Shifts in synthetic strategy and increasing focus on sustainable practices have put Grignard reagents under renewed scrutiny. Academic labs and industry leaders both want to reduce unnecessary steps and cut their environmental impact, making reagents like 3-Butenylmagnesium Bromide valuable as engines of efficiency. Pairing traditional skills with new automation or flow chemistry techniques, chemists find new space to achieve what wasn't possible even a few years ago.
Researchers now look beyond a reagent’s reactivity, weighing its supply stability, transport conditions, and overall cost. Some of the conversations I’ve witnessed in procurement meetings focus less on immediate price and more on purity, delivery times, and documentation. These elements make or break research programs—and in the hard-edged world of funded science, small differences carry real weight.

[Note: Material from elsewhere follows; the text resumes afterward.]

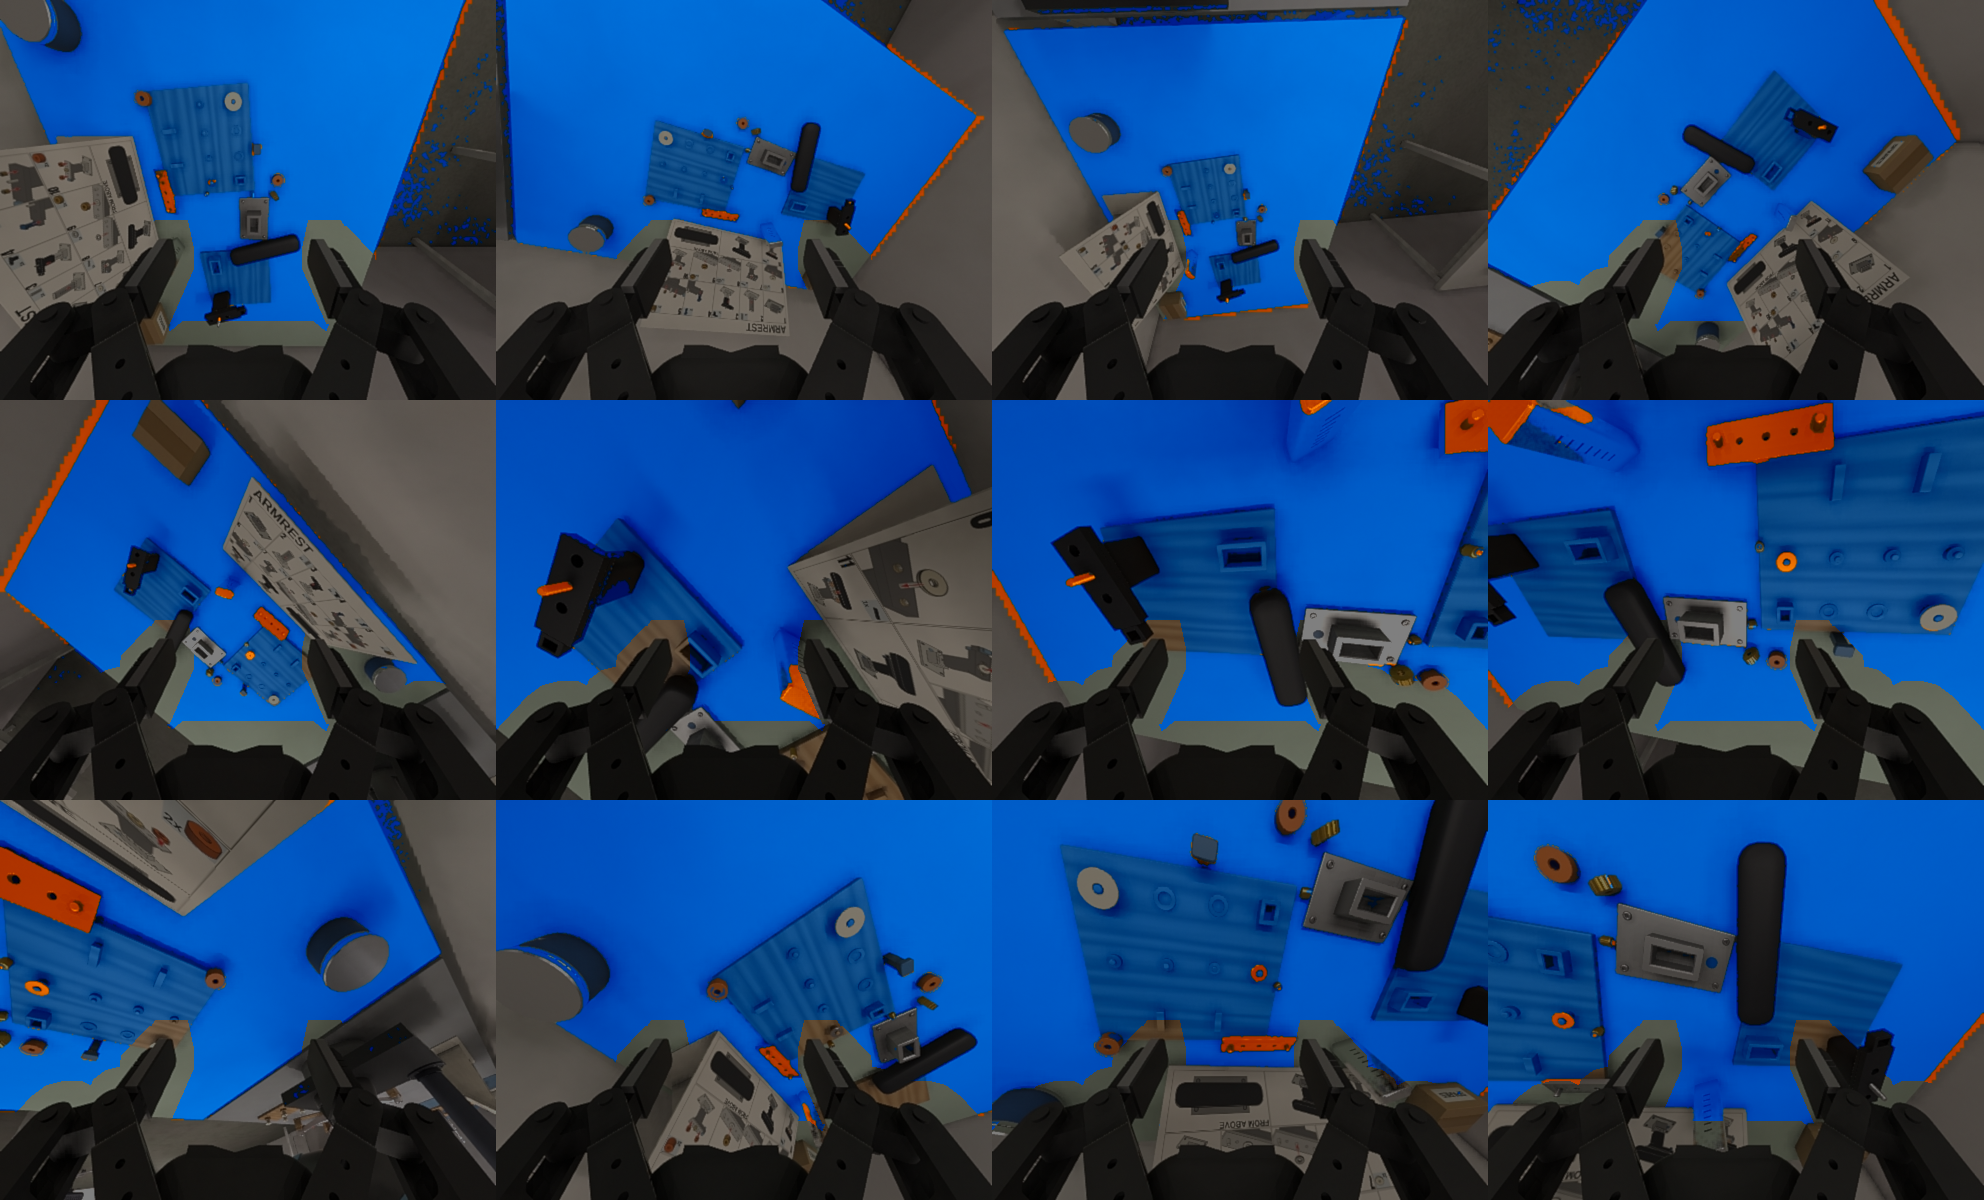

Innovation isn’t about using new molecules just because they exist; it’s about how those molecules help teams reach their goals. In fast-moving organizations, a flexible Grignard such as 3-Butenylmagnesium Bromide matches shifting demands. Access to a terminal alkene right out of the bottle means fewer compromises in synthetic route planning and a stronger chance of hitting creative targets—whether those targets involve new drug candidates, advanced materials, or cutting-edge research in chemical biology.
3-Butenylmagnesium Bromide makes a strong case for itself in the modern lab. It’s not just another reagent taking up space on a shelf—it offers a concrete pathway to building more complex, useful molecules. Years of science have taught chemists to favor what solves real problems and accelerates QC, scale-up, or creative ideation. By consistently offering value, adaptability, and reliable performance, this Grignard reagent broadens what’s possible and shortens the time spent getting there. Every successful project I’ve run with it backs up a simple truth: the right tools make all the difference.